Why You May Be Anxiety Eating and How to Avoid It

Try these expert-approved strategies to avoid overeating when you're anxious.

When you're stressed, eating can seem like just the thing to quell your emotions—whether you're feeling boredom, loneliness, depression, or even anxiety. Problem is, stress eating is hard to stop, and that can lead to overeating. If you're trying to maintain your weight, stress eating makes it harder.

Stress unleashes the hormone cortisol, and eating actually does make you feel better—at least for a little while. "Food can give us the same type of reward and pleasure that even drugs will," Melissa Majumdar, RD, a spokesperson for the Academy of Nutrition and Dietetics, told Health. Munching can also serve as a distraction from whatever's stressing you out.

But eating to quell stress—rather than hunger—isn't a winning strategy. Whether you have an anxiety disorder or you're facing ongoing stress in your life, a few simple tips can help tame stress eating.

Aim for Balance

It's not the carrots and the broccoli that people tend to go for when they're stressed—it's anything packed with sugar or fat. You're probably not likely to overdo it on something like grilled chicken breast, said Majumdar.

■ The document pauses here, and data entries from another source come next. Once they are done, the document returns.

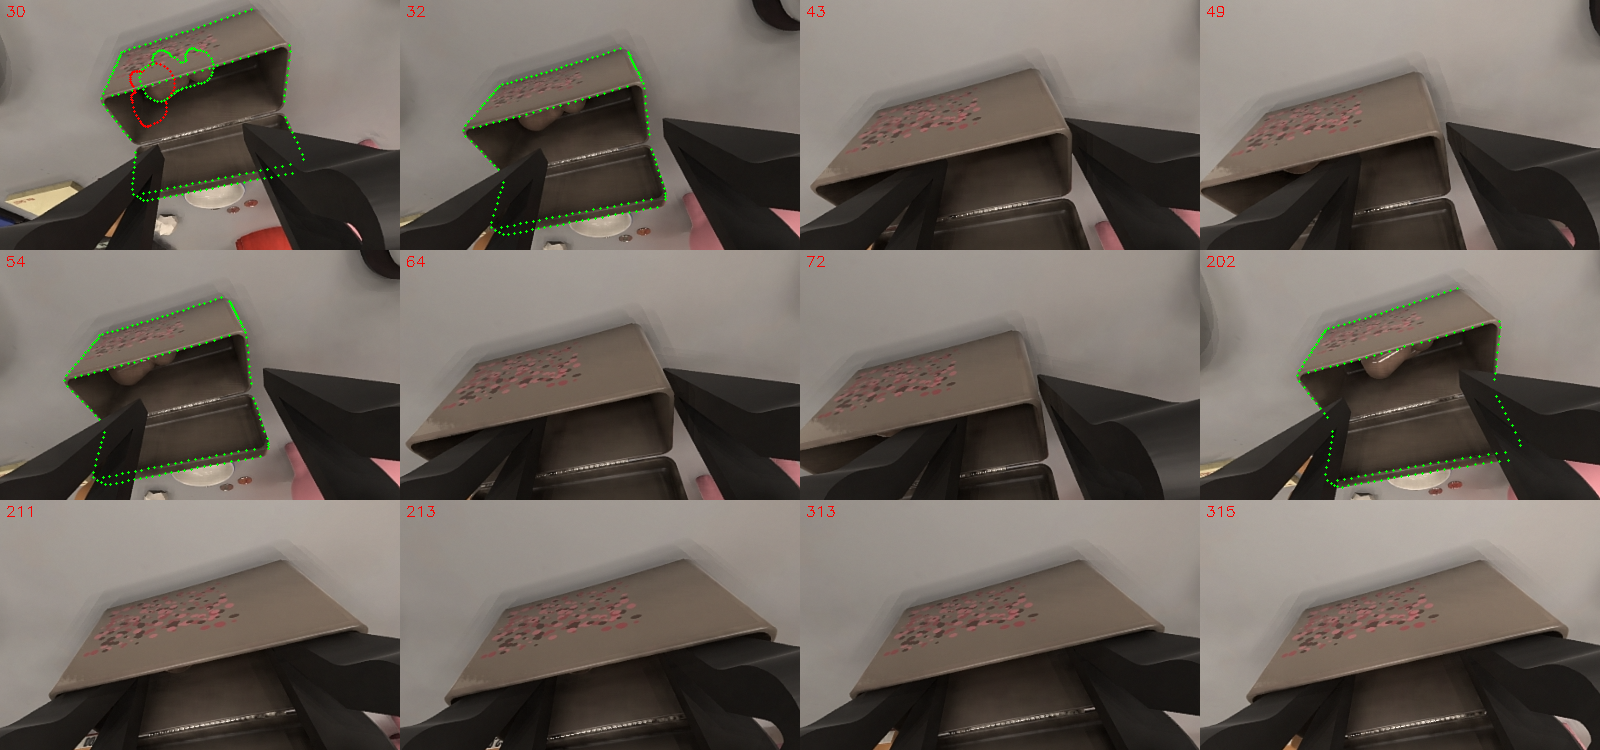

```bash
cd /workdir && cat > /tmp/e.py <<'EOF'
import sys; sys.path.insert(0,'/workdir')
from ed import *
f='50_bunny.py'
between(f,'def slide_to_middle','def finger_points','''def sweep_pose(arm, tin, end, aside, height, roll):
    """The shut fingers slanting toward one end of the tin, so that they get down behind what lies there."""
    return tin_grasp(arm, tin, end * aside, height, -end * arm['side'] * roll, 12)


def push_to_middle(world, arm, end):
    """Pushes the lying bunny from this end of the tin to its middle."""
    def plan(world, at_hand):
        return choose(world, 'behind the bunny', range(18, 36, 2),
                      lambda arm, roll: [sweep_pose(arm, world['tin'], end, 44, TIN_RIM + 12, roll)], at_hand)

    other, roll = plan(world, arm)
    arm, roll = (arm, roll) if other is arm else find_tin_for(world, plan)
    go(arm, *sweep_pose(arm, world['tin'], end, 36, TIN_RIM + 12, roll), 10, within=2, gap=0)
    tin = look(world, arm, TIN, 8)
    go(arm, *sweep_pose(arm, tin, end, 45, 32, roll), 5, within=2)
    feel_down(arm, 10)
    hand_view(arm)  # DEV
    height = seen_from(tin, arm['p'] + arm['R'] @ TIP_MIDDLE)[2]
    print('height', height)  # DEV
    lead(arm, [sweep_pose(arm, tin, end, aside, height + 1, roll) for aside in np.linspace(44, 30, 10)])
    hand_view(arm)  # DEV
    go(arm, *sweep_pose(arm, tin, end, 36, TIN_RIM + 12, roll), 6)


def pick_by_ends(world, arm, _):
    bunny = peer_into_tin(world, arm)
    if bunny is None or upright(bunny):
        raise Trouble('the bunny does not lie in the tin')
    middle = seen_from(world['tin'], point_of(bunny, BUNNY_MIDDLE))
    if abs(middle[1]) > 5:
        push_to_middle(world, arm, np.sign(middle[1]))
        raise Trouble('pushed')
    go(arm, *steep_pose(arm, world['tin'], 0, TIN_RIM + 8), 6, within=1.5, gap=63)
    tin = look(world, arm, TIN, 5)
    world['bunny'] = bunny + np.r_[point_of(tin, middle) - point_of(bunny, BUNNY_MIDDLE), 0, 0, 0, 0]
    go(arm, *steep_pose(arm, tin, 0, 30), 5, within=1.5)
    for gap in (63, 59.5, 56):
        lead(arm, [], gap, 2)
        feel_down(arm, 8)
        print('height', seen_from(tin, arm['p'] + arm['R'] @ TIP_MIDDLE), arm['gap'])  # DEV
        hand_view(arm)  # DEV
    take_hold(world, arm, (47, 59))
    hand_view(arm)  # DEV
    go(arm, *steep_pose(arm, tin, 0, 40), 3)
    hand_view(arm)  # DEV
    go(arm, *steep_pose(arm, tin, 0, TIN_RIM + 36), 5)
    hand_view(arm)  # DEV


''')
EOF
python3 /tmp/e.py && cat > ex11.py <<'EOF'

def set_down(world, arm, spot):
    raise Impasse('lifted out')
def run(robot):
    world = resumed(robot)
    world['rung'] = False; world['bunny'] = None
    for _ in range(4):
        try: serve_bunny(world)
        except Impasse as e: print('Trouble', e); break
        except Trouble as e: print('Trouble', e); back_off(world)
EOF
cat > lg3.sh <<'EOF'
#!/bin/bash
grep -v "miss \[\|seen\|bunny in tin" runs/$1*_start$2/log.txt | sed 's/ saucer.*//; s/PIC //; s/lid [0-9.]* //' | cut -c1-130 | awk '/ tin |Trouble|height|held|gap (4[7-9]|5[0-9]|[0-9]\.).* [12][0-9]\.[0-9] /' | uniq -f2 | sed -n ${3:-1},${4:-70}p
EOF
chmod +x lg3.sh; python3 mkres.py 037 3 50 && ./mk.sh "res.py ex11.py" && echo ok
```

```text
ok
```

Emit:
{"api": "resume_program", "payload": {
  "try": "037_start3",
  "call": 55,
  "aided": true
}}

Sugary and fat-filled choices can numb emotions, but they also spike your blood sugar before sending it back into the trenches. Then you can feel hungry all over again and you're on a collision course with more stress eating.

Instead of Oreos and potato chips, aim for a balance of protein and fiber, since they are digested more slowly for "more of a sustained, gradual increase and decrease of blood sugar," said Majumdar.

Because snacks like crackers can be a trigger for some people, causing them to devour an entire box, she likes to steer people toward sources of carbs like berries and melon. Pair them with hard-boiled eggs, low-fat Greek yogurt, or cottage cheese for protein, said Majumdar.

Eat at Regular Intervals

The longer you go without eating, the more likely you are to eat too much, whether you're anxious or not.

"You've had a long, stressful day, you're hungry, you're [more likely] to overeat," Dena Cabrera, PsyD, executive clinical director of the Rosewood Centers for Eating Disorders, told Health. "It's a perfect storm."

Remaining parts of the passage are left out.